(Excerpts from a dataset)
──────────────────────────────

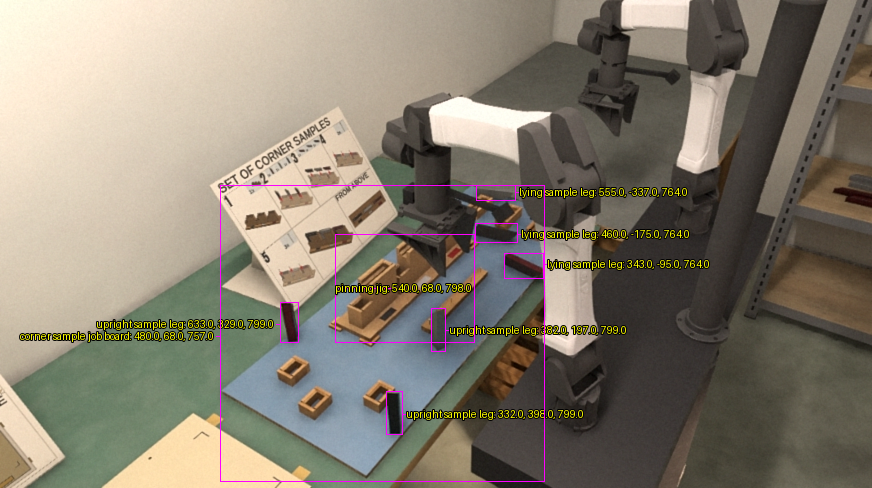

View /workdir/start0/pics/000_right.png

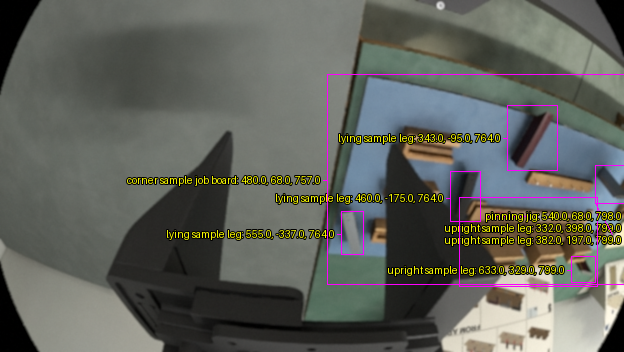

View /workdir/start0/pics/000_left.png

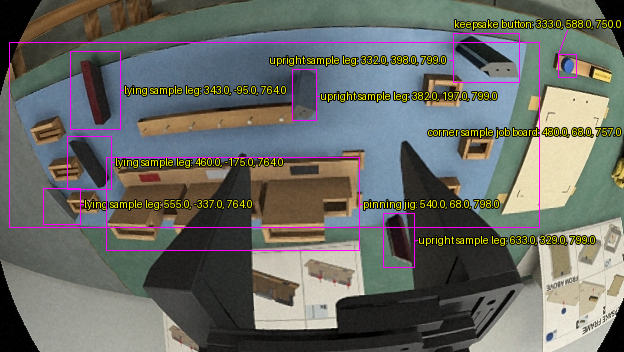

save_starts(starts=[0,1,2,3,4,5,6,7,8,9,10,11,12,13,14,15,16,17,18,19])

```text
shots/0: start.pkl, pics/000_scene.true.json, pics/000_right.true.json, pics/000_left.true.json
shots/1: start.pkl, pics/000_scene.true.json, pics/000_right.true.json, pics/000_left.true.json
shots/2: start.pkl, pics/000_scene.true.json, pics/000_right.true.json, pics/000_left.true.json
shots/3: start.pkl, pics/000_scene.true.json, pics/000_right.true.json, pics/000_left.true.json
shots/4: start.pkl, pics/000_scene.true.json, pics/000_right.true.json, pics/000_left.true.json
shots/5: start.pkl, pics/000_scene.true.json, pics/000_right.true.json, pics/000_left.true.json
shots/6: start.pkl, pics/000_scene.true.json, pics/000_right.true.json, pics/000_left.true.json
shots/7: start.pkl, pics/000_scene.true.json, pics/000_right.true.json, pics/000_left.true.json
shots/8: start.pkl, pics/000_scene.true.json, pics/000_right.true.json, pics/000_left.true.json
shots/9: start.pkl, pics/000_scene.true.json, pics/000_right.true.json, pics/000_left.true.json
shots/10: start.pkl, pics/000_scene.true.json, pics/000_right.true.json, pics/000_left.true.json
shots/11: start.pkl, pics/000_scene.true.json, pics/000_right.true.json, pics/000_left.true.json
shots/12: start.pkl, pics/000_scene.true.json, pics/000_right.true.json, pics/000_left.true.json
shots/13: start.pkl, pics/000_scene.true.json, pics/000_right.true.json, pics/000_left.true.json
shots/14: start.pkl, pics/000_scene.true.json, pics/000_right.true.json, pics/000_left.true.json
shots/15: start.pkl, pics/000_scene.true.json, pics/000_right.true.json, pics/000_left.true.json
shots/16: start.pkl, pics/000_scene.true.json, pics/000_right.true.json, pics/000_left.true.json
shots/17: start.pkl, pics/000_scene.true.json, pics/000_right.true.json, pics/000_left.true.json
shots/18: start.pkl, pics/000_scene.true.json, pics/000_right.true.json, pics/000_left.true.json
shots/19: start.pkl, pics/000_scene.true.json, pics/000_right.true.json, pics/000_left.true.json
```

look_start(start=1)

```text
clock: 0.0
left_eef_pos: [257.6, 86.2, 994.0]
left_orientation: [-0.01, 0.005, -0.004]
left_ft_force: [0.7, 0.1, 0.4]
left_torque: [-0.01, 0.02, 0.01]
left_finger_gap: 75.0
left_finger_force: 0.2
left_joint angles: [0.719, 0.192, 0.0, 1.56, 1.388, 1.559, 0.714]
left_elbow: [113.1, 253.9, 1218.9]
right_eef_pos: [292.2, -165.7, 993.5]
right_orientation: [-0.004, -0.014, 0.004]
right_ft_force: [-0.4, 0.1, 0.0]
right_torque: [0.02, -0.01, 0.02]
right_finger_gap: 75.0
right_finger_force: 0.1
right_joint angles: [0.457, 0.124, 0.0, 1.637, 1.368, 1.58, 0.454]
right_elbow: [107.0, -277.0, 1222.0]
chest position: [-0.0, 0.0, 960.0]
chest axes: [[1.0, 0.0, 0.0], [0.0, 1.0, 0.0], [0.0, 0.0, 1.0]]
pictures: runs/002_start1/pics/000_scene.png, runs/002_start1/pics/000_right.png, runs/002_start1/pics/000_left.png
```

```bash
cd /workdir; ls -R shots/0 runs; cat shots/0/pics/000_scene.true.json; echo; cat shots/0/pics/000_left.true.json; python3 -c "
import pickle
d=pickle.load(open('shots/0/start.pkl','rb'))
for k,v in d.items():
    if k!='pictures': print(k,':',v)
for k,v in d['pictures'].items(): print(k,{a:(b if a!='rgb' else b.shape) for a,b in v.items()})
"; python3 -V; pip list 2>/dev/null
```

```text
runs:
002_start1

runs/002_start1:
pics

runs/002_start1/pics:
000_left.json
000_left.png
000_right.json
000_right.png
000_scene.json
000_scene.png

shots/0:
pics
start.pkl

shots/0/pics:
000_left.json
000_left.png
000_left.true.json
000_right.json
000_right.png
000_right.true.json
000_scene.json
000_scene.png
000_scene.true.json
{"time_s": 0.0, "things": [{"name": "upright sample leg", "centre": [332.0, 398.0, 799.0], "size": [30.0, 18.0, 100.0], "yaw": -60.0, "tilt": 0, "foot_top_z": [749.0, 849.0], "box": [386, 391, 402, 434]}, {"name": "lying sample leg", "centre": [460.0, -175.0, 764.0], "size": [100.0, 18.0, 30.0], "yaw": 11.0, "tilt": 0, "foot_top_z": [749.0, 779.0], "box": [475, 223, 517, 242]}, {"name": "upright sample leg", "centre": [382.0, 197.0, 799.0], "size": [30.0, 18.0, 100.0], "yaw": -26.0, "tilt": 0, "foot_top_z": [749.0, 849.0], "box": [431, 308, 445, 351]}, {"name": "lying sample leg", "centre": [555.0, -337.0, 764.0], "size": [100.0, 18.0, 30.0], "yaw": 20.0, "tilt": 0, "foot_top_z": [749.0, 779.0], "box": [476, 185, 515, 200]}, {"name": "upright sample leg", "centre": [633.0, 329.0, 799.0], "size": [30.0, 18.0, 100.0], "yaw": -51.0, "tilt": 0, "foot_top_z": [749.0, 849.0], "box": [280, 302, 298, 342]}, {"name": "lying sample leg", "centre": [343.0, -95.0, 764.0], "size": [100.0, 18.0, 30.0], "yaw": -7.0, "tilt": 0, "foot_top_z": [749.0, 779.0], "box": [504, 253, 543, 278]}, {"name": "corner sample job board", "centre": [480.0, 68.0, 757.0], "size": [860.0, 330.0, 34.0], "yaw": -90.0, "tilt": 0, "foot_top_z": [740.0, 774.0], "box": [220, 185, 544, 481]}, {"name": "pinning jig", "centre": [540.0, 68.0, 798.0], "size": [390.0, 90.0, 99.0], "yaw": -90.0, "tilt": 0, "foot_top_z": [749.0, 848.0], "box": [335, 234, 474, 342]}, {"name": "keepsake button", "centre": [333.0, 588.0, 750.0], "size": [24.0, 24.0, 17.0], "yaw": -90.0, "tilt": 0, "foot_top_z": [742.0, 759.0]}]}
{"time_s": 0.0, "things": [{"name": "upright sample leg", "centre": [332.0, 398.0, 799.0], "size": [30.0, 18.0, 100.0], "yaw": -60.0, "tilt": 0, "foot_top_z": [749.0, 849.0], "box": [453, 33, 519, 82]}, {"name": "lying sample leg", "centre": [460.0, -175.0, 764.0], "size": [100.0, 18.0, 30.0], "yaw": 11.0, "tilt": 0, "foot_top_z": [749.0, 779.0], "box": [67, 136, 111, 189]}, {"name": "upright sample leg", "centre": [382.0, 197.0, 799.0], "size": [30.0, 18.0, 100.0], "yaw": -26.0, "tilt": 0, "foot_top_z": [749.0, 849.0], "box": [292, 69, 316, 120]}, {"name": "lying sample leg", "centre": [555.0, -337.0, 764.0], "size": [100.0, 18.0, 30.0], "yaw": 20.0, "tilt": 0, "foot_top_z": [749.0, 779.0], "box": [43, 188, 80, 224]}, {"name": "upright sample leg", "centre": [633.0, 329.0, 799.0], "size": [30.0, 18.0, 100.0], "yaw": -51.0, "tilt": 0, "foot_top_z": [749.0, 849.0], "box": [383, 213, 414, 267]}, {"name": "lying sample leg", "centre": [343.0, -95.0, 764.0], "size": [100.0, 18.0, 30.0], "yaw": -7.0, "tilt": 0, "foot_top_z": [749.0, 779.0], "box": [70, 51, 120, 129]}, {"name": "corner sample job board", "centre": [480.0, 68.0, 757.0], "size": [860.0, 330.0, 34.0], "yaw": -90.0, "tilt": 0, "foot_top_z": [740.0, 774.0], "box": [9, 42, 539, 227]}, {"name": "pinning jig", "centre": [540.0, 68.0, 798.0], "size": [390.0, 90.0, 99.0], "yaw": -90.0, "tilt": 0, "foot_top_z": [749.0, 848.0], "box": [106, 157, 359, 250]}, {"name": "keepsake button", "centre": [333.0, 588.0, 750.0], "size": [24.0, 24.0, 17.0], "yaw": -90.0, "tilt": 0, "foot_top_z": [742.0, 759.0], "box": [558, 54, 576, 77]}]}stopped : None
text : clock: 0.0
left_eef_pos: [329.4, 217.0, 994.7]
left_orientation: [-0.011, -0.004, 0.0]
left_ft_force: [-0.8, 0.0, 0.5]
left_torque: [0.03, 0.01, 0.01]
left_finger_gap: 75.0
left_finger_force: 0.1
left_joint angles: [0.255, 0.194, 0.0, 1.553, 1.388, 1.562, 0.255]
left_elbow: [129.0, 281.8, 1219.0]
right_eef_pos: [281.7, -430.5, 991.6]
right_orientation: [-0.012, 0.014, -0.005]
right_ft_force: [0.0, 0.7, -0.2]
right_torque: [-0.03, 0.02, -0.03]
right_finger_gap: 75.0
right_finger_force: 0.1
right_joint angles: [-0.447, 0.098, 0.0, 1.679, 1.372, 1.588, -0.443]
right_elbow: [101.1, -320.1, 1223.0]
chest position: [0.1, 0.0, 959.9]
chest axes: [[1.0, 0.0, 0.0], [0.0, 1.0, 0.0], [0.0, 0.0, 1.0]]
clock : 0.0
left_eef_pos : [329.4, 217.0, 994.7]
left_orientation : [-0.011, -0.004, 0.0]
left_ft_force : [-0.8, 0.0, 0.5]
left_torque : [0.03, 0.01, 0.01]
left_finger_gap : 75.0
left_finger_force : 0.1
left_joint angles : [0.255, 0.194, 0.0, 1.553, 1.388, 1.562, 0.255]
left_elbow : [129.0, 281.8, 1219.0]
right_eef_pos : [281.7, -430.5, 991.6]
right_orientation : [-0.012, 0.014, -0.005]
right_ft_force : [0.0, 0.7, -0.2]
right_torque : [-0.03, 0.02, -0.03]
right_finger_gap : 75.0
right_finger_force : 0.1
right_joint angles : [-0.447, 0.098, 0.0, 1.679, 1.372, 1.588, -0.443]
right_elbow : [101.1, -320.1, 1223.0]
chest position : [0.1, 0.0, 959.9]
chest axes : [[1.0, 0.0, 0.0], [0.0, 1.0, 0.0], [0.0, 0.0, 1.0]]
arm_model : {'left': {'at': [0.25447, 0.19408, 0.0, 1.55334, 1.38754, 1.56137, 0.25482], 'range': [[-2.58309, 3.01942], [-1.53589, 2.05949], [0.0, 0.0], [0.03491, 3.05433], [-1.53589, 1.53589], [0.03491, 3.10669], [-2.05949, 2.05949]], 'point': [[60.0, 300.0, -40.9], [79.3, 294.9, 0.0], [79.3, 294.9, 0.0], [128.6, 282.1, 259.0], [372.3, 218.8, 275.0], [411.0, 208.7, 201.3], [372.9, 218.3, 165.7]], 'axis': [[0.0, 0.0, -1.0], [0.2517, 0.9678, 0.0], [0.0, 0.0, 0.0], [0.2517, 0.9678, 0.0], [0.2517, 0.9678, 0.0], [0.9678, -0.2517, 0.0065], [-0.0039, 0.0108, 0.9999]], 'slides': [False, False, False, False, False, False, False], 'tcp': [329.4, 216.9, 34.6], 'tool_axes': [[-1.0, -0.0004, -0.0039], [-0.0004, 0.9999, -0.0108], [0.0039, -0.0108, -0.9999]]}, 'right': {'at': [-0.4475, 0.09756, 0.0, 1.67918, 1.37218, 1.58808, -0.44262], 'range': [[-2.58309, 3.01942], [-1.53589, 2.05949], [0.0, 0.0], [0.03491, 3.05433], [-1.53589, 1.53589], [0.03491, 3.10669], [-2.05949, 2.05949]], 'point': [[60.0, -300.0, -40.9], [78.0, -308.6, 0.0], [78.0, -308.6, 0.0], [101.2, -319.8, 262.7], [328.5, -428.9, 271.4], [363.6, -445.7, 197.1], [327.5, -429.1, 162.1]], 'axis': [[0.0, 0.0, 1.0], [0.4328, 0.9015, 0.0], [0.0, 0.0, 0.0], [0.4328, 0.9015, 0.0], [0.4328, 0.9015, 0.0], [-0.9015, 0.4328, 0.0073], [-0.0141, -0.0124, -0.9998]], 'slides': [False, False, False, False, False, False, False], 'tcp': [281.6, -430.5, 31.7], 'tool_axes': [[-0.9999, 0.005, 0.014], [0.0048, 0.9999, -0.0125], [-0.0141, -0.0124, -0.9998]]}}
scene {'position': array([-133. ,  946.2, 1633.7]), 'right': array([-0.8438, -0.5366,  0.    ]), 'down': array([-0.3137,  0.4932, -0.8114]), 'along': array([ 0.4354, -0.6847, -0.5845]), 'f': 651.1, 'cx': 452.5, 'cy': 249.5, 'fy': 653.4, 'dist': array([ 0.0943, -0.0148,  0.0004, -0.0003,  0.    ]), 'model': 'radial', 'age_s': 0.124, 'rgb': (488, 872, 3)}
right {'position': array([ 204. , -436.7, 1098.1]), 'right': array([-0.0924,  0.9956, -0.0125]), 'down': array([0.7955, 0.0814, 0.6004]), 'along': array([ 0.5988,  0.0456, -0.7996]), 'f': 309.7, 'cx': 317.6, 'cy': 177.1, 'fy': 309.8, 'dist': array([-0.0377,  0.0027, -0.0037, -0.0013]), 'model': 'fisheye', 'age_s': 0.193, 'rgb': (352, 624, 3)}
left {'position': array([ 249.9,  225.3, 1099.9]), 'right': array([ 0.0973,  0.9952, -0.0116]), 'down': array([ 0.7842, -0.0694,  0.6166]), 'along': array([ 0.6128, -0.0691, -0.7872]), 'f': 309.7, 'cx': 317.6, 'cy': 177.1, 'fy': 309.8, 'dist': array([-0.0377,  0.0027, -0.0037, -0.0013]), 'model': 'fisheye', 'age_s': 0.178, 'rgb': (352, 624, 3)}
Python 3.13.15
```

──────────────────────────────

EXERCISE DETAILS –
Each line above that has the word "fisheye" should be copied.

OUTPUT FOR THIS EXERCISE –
right {'position': array([ 204. , -436.7, 1098.1]), 'right': array([-0.0924,  0.9956, -0.0125]), 'down': array([0.7955, 0.0814, 0.6004]), 'along': array([ 0.5988,  0.0456, -0.7996]), 'f': 309.7, 'cx': 317.6, 'cy': 177.1, 'fy': 309.8, 'dist': array([-0.0377,  0.0027, -0.0037, -0.0013]), 'model': 'fisheye', 'age_s': 0.193, 'rgb': (352, 624, 3)}
left {'position': array([ 249.9,  225.3, 1099.9]), 'right': array([ 0.0973,  0.9952, -0.0116]), 'down': array([ 0.7842, -0.0694,  0.6166]), 'along': array([ 0.6128, -0.0691, -0.7872]), 'f': 309.7, 'cx': 317.6, 'cy': 177.1, 'fy': 309.8, 'dist': array([-0.0377,  0.0027, -0.0037, -0.0013]), 'model': 'fisheye', 'age_s': 0.178, 'rgb': (352, 624, 3)}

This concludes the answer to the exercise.